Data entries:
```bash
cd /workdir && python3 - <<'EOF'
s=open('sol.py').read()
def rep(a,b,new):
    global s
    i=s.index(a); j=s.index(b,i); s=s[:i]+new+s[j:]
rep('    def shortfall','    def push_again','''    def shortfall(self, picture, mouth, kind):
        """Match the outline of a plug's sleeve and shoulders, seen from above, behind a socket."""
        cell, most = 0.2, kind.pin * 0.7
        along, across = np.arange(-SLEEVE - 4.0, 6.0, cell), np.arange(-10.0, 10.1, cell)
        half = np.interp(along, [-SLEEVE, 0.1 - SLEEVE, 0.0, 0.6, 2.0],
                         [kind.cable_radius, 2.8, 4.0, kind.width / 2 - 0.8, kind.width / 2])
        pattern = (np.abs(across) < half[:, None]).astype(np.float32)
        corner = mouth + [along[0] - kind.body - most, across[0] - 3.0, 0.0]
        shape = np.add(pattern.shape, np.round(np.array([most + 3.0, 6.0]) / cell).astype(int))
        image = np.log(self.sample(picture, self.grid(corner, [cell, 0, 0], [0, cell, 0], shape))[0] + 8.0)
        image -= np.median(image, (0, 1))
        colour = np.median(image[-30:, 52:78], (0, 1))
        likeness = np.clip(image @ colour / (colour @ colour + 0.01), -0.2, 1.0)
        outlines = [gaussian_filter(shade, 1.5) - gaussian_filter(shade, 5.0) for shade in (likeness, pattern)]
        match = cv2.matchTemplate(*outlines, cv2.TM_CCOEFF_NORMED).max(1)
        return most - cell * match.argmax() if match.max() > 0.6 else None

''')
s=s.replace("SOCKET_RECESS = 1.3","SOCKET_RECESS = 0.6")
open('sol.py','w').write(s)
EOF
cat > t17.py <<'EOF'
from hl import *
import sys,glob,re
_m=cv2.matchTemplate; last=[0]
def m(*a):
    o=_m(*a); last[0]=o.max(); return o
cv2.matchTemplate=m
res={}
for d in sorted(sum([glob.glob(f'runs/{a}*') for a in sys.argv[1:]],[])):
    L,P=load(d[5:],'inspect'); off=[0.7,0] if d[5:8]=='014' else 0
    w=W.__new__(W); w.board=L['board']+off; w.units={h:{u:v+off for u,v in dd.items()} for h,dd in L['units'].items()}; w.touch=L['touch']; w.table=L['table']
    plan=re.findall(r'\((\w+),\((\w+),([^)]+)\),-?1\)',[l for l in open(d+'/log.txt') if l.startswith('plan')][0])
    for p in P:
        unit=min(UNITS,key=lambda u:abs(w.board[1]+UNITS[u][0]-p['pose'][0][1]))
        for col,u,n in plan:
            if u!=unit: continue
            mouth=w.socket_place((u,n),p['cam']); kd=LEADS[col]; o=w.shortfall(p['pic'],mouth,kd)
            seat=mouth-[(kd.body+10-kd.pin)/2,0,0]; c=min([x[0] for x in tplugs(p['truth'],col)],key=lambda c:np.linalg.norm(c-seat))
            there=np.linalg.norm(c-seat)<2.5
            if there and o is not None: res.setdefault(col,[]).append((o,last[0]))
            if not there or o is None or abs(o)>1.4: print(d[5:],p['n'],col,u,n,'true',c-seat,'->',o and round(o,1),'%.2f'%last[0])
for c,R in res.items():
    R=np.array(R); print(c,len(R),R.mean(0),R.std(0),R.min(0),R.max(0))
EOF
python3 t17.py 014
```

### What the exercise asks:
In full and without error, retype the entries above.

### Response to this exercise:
```bash
cd /workdir && python3 - <<'EOF'
s=open('sol.py').read()
def rep(a,b,new):
    global s
    i=s.index(a); j=s.index(b,i); s=s[:i]+new+s[j:]
rep('    def shortfall','    def push_again','''    def shortfall(self, picture, mouth, kind):
        """Match the outline of a plug's sleeve and shoulders, seen from above, behind a socket."""
        cell, most = 0.2, kind.pin * 0.7
        along, across = np.arange(-SLEEVE - 4.0, 6.0, cell), np.arange(-10.0, 10.1, cell)
        half = np.interp(along, [-SLEEVE, 0.1 - SLEEVE, 0.0, 0.6, 2.0],
                         [kind.cable_radius, 2.8, 4.0, kind.width / 2 - 0.8, kind.width / 2])
        pattern = (np.abs(across) < half[:, None]).astype(np.float32)
        corner = mouth + [along[0] - kind.body - most, across[0] - 3.0, 0.0]
        shape = np.add(pattern.shape, np.round(np.array([most + 3.0, 6.0]) / cell).astype(int))
        image = np.log(self.sample(picture, self.grid(corner, [cell, 0, 0], [0, cell, 0], shape))[0] + 8.0)
        image -= np.median(image, (0, 1))
        colour = np.median(image[-30:, 52:78], (0, 1))
        likeness = np.clip(image @ colour / (colour @ colour + 0.01), -0.2, 1.0)
        outlines = [gaussian_filter(shade, 1.5) - gaussian_filter(shade, 5.0) for shade in (likeness, pattern)]
        match = cv2.matchTemplate(*outlines, cv2.TM_CCOEFF_NORMED).max(1)
        return most - cell * match.argmax() if match.max() > 0.6 else None

''')
s=s.replace("SOCKET_RECESS = 1.3","SOCKET_RECESS = 0.6")
open('sol.py','w').write(s)
EOF
cat > t17.py <<'EOF'
from hl import *
import sys,glob,re
_m=cv2.matchTemplate; last=[0]
def m(*a):
    o=_m(*a); last[0]=o.max(); return o
cv2.matchTemplate=m
res={}
for d in sorted(sum([glob.glob(f'runs/{a}*') for a in sys.argv[1:]],[])):
    L,P=load(d[5:],'inspect'); off=[0.7,0] if d[5:8]=='014' else 0
    w=W.__new__(W); w.board=L['board']+off; w.units={h:{u:v+off for u,v in dd.items()} for h,dd in L['units'].items()}; w.touch=L['touch']; w.table=L['table']
    plan=re.findall(r'\((\w+),\((\w+),([^)]+)\),-?1\)',[l for l in open(d+'/log.txt') if l.startswith('plan')][0])
    for p in P:
        unit=min(UNITS,key=lambda u:abs(w.board[1]+UNITS[u][0]-p['pose'][0][1]))
        for col,u,n in plan:
            if u!=unit: continue
            mouth=w.socket_place((u,n),p['cam']); kd=LEADS[col]; o=w.shortfall(p['pic'],mouth,kd)
            seat=mouth-[(kd.body+10-kd.pin)/2,0,0]; c=min([x[0] for x in tplugs(p['truth'],col)],key=lambda c:np.linalg.norm(c-seat))
            there=np.linalg.norm(c-seat)<2.5
            if there and o is not None: res.setdefault(col,[]).append((o,last[0]))
            if not there or o is None or abs(o)>1.4: print(d[5:],p['n'],col,u,n,'true',c-seat,'->',o and round(o,1),'%.2f'%last[0])
for c,R in res.items():
    R=np.array(R); print(c,len(R),R.mean(0),R.std(0),R.min(0),R.max(0))
EOF
python3 t17.py 014
```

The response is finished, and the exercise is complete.